News & Inspiration

Making the Connections 1 – Clara Bloomfield, Collision

claireIn June 2018, YTAS members Collision and PACE travelled to London’s National Theatre to perform at the prestigious Connections Festival. We talked to both teams ahead of their visits and our first interview is with Collision’s Clara  Bloomfield (read our interview with PACE’s Jenni Mason here).

She is an award winning freelance international theatre-maker, director and lecturer from Scotland. Clara specialises in creating sociopolitically engaged performance in a range of contexts and settings. Her work, which is immediate and responsive, explores the stories of the everyday and is presented both in theatres and in non-traditional spaces including parks, hospitals, night clubs and breweries. Clara stroves to cultivate learning environments that promote creativity, experimentation, idea generation, risk taking and collaboration. 

Can you tell us a bit about yourself and Collision?
Collision is a Scottish based company that creates small scale touring theatre for and with young adult audiences. Collision creates performance that encourage a greater dialogue about what it is to be a young person in todays society, through the exploration of people, place and identity. Young people sit at the heart of our company and inform everything we do. Through our engagement work, where the young company sits, we collaborate with children and young people aged 8 – 25 years, in both performance and engagement projects, in a range of contexts and settings, to creatively explore and respond the world in which young people live.

 Can you tell us about the show you took to Connections this year? 
We took The Blue Electric Wind by Brad Birch. When people at school start forgetting things, Steph wonders if she’s the only one who’s noticed. She and some of the school’s misfits seem to be the only ones who can see what’s happening.  Is it the weather? Is it a virus? They must join forces to try and work out what is causing everyone in town to lose all sense of who they are.

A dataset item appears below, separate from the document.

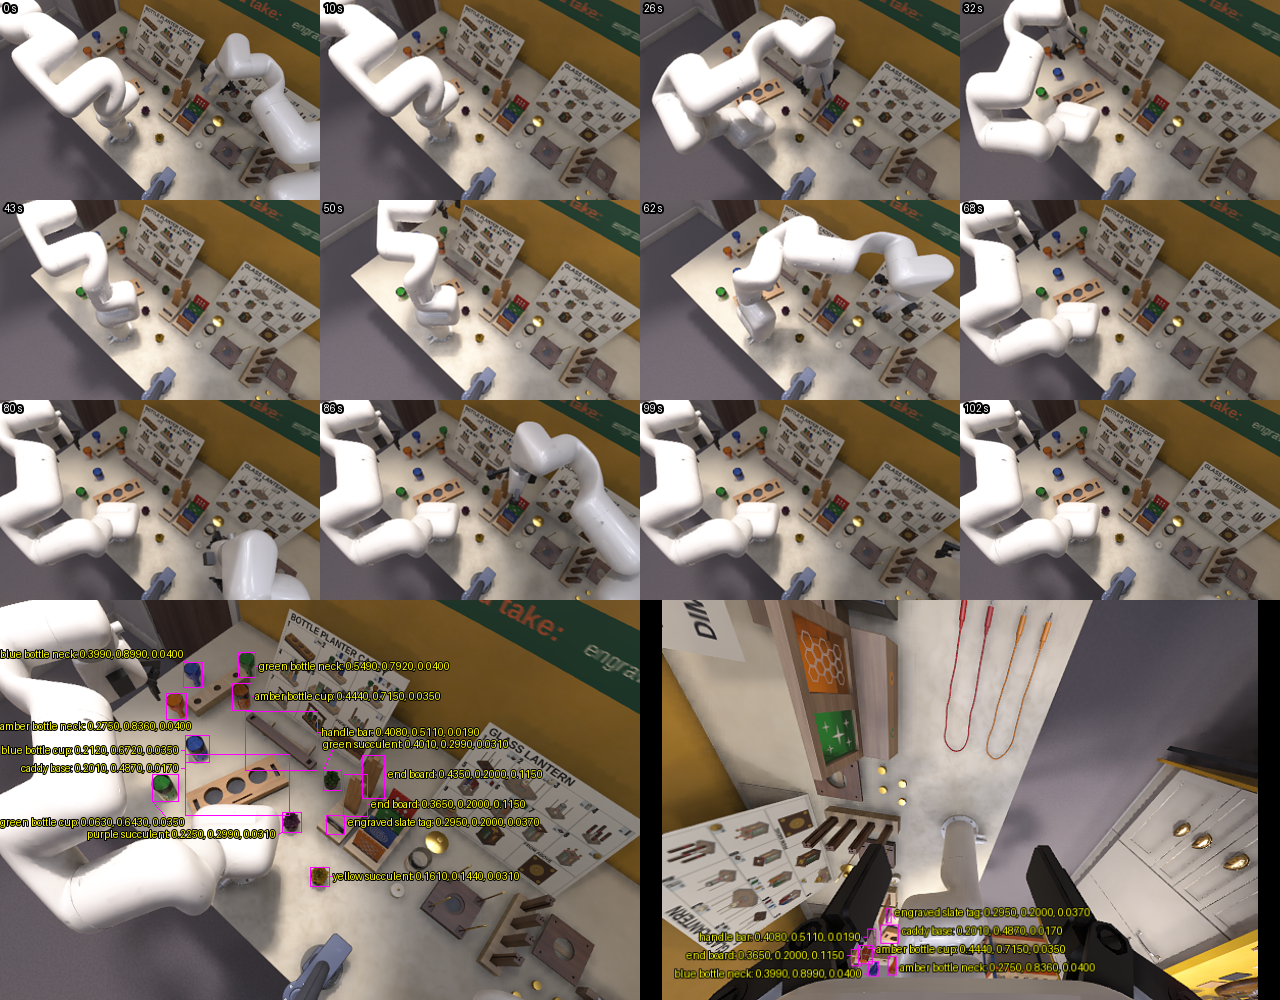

Our 1980’s inspired version of Birch’s The Blue Electric Wind is a contemporary exploration of what it is to be a young adult and, like the great classic 80’s teen movies, (ET, Stand By Me, The Goonies, etc), this powerful coming of age production might just see our ‘kids’ save the world!! I was inspired not only by 80s movies but contemporary programmes like Stranger Things that are inspired by that era.

As a theatre maker this excites me and I feel Brad was echoing this sentiment. So, along with young people of Collision Young Company, we wanted highlight the message of the play (which we jointly believe in) through an aesthetic of in a time periods / genre that actively celebrated thing people as the main protagonists in their storylines.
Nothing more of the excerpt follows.